Although larger employers with locations throughout multiple jurisdictions tend to be the most affected, smaller employers can also find themselves in a position that requires a full overhaul of their current staffing model. Accordingly, it’s important to keep a few points in mind:
- Audit Your Locations. Predictive scheduling laws don’t apply to everyone. Although standards continue to evolve, in most jurisdictions, predictive scheduling laws will only apply to employers in particular industries that reach a particular size. As a result, you should first determine whether a particular location qualifies as a “covered employer” under the prevailing local standards and understand what laws apply to that specific location.
- Build the Infrastructure. If predictive scheduling laws do apply, you should begin to build compliance tools into the infrastructure of your human resource systems. Standardized forms of documentation for things such as “good faith estimates” of upcoming work hours, scheduling change notices, scheduling change consent forms and work schedule acknowledgements can all be helpful to have on hand. And, like most compliance efforts, documentation and data storage can be critical in staving off allegations of impropriety.

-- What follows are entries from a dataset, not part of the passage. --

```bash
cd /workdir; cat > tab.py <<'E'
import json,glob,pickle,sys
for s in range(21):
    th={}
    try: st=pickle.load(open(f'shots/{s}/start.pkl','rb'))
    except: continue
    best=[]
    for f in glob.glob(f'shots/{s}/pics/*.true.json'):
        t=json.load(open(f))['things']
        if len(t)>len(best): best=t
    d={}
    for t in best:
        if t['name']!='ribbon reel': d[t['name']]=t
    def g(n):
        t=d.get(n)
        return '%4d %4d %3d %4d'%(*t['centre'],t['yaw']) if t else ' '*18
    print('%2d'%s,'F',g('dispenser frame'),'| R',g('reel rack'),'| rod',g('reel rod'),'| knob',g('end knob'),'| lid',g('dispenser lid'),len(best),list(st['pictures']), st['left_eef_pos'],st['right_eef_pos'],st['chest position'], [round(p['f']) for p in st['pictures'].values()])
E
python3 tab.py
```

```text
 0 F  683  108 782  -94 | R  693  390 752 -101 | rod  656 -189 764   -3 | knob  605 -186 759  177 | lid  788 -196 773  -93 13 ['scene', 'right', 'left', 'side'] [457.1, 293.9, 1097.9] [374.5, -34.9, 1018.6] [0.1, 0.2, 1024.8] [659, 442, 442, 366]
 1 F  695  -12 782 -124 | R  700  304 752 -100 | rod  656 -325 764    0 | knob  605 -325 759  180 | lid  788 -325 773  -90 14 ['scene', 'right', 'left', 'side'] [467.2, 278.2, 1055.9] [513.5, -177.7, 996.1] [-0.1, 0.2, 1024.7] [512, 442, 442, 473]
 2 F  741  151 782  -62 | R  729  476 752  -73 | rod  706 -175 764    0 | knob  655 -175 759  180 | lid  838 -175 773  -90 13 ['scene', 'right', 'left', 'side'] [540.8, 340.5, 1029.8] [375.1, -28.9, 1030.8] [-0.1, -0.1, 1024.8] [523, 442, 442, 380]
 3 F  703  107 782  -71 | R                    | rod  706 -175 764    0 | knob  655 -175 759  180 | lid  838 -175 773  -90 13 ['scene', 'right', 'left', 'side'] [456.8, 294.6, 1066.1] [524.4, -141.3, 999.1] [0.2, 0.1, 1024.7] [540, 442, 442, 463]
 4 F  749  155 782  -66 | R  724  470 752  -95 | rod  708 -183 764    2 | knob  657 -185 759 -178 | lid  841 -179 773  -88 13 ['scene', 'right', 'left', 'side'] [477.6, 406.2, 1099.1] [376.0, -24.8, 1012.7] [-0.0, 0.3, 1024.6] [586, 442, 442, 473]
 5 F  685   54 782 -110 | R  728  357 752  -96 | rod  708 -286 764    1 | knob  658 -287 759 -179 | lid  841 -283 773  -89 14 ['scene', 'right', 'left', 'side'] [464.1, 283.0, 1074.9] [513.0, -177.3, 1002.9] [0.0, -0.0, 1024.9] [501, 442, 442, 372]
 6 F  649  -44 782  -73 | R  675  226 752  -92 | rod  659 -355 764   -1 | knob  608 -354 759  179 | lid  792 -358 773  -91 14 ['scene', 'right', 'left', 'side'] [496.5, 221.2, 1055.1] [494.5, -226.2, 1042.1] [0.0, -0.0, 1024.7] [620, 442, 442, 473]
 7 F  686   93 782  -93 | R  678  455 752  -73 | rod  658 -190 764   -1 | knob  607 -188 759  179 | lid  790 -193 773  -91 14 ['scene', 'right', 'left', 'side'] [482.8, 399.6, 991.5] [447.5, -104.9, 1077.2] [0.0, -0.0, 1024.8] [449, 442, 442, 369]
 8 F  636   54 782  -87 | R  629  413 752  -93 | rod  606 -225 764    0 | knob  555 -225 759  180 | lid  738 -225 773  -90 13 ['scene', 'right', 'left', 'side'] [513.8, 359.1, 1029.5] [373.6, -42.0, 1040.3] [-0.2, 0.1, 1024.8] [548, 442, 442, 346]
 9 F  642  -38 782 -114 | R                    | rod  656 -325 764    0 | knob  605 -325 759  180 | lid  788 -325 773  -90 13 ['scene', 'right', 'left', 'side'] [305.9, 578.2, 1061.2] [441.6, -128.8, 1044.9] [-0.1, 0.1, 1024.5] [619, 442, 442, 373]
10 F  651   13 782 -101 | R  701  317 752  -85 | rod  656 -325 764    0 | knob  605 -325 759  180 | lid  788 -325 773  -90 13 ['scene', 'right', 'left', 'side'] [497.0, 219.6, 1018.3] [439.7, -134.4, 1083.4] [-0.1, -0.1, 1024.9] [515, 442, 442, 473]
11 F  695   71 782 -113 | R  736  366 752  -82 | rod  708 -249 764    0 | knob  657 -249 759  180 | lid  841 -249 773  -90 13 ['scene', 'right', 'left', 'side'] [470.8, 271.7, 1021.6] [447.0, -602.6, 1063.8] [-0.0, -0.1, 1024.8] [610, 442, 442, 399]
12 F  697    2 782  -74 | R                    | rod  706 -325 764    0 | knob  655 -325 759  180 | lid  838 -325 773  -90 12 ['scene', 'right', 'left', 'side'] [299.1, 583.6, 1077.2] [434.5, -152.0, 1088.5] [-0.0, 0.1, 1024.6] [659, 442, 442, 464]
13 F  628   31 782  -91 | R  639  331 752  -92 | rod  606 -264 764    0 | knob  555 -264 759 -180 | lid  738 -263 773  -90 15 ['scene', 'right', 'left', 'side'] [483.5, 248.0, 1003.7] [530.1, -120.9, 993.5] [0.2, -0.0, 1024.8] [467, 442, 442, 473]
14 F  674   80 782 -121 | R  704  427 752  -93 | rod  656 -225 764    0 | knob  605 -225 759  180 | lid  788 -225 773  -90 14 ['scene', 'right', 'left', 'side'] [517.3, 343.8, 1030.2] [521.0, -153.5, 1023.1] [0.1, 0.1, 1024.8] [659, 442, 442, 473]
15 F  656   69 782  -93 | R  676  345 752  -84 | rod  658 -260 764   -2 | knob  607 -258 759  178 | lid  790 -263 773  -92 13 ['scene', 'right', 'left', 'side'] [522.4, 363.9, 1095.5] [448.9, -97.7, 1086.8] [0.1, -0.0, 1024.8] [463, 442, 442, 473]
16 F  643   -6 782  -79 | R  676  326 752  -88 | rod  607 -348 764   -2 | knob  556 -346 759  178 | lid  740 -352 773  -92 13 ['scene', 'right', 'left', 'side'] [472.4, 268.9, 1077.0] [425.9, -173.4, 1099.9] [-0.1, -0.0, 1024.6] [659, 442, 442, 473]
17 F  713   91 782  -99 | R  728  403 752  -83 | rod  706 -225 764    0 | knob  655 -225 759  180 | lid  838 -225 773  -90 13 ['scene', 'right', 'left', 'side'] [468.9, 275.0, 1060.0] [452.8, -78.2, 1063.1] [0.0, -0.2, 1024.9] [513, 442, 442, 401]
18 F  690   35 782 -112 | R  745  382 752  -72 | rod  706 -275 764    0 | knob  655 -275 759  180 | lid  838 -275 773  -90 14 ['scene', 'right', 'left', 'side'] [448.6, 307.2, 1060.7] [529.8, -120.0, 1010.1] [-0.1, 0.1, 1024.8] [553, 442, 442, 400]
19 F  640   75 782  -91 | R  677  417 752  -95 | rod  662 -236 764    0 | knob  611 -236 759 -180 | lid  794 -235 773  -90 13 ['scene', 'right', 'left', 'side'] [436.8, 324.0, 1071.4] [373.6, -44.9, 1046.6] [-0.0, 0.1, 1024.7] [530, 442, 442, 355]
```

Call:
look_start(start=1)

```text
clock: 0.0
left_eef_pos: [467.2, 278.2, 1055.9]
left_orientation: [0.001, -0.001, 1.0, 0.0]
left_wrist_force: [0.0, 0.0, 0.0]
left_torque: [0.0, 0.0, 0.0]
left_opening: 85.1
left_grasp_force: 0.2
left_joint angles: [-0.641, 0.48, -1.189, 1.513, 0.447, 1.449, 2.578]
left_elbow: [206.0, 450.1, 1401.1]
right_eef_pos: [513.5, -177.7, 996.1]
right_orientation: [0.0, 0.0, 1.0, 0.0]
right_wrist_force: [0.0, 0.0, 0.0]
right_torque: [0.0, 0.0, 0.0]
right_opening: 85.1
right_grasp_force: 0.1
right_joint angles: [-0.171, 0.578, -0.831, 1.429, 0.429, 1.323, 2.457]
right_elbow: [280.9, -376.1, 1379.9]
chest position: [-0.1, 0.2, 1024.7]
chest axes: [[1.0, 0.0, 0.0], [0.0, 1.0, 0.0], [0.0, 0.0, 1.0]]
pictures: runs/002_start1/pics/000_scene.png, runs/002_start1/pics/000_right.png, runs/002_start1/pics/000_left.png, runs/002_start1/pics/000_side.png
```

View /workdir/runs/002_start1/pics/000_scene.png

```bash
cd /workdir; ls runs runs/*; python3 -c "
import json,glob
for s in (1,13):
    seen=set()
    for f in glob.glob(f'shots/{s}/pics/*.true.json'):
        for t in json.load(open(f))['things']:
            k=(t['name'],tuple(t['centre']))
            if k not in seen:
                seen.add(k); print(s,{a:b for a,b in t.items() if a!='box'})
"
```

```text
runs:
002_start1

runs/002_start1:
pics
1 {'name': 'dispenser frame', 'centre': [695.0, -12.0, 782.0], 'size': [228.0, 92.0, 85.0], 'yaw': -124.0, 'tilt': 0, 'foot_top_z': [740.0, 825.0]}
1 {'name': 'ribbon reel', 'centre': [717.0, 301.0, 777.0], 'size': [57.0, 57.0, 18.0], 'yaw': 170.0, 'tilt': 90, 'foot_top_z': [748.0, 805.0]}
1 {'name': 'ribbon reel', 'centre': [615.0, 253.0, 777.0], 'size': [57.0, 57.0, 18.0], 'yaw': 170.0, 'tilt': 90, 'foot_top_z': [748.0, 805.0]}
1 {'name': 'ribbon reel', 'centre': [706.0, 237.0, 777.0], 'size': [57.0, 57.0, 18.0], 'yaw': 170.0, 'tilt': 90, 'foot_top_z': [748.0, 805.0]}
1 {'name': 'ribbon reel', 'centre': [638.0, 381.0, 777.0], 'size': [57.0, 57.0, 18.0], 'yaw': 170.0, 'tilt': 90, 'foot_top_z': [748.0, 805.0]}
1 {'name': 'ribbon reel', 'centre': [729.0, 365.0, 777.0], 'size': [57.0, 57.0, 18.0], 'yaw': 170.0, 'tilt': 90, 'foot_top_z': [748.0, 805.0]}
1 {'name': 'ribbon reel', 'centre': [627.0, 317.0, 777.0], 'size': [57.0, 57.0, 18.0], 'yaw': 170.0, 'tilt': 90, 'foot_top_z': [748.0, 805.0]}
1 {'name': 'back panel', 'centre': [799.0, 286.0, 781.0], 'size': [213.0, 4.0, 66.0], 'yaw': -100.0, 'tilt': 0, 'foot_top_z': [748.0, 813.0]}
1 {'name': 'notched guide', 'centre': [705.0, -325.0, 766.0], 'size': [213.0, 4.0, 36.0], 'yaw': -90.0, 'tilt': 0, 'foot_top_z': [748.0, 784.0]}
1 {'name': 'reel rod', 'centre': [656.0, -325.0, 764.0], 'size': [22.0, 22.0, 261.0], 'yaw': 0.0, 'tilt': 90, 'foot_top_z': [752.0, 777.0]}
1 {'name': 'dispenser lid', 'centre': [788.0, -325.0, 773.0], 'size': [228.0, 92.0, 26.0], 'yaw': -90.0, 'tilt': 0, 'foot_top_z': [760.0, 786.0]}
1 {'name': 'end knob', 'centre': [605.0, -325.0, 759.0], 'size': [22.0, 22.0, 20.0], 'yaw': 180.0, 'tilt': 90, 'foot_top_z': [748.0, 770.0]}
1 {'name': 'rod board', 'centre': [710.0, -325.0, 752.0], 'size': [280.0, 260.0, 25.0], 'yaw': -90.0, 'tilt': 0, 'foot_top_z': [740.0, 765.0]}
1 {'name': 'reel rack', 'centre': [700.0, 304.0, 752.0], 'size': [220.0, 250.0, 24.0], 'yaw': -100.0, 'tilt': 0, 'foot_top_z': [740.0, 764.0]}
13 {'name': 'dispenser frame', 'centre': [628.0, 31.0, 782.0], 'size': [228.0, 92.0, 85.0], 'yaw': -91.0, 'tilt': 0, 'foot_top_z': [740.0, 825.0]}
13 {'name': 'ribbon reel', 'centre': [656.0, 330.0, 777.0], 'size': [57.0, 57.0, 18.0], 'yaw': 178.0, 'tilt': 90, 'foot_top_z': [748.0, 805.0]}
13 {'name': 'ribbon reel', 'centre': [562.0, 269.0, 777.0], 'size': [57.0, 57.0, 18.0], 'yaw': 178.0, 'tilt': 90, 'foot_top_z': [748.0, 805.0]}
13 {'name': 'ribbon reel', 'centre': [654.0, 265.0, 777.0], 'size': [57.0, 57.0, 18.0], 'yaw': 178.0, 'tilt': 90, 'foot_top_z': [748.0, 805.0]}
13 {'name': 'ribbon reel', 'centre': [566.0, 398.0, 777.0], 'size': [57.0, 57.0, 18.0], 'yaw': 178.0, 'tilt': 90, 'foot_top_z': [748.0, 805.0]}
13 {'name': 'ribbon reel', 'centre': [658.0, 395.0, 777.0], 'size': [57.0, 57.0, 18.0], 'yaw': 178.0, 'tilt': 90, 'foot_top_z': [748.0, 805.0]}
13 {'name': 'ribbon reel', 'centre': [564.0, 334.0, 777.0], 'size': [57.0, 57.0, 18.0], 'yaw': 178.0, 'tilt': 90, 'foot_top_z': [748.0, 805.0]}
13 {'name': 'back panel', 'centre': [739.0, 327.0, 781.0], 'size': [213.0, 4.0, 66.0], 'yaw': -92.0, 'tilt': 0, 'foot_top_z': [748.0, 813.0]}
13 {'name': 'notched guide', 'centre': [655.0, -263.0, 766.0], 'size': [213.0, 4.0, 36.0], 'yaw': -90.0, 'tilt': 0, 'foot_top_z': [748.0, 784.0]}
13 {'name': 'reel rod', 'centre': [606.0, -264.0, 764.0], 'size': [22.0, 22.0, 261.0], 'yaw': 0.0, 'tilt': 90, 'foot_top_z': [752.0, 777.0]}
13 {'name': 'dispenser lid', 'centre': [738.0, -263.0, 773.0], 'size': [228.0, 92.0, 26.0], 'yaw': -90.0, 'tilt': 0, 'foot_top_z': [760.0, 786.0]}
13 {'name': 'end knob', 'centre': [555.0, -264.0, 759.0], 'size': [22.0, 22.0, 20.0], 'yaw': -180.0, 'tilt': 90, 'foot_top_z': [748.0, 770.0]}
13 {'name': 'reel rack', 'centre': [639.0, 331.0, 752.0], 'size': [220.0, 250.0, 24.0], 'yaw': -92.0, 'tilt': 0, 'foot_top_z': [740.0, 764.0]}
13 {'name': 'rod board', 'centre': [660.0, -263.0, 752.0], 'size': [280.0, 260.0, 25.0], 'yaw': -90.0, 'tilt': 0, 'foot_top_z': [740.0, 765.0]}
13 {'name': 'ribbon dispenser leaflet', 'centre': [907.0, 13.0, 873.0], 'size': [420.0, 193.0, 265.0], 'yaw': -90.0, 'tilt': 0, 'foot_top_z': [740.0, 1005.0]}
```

- Tailor Your Policies. The piecemeal framework of predictive scheduling laws throughout the country means that you may also have locations that are subject to different predictive scheduling requirements. As a result, a centralized staffing model can quickly become outdated or, even worse, a potential liability. Location-specific policy changes may need to be made, and managers may require training on how to handle staffing shortages moving forward.
- Consider Novel and Creative Approaches. To address the rise of these laws, several large companies have implemented the use of scheduling apps. In addition to viewing pre-posted schedules, employees can use the apps to swap shifts with fellow co-workers or even sign up for unfilled shifts in upcoming weeks. However even without apps, voluntary schedule swapping and sign-up policies are both phenomenal ways to reduce and even eliminate the need for last-minute scheduling changes, all while boosting employee morale.
- Avoid Related Pitfalls. No employment law exists in a vacuum, and predictive scheduling laws are no exception. Implementing predictive scheduling models will often impact other aspects of your business and, in some cases, can create unforeseen liability traps. For example, in San Francisco, forgetting to tell your payroll company to separately delineate the “predictability pay” scheduling change penalty on your employees’ wage statements could possibility saddle you with potential labor code violations if a court decides to consider it a type of “wage” — all for a simple oversight.
Conclusion
In the modern day, employment laws are changing at an ever-increasing pace. Additionally, when it comes to employment policies, there is rarely a one-size-fits-all approach, and what’s right for one company may not be right for another. As a result, it is important to keep up to date on the newest changes in both law and compliance strategies.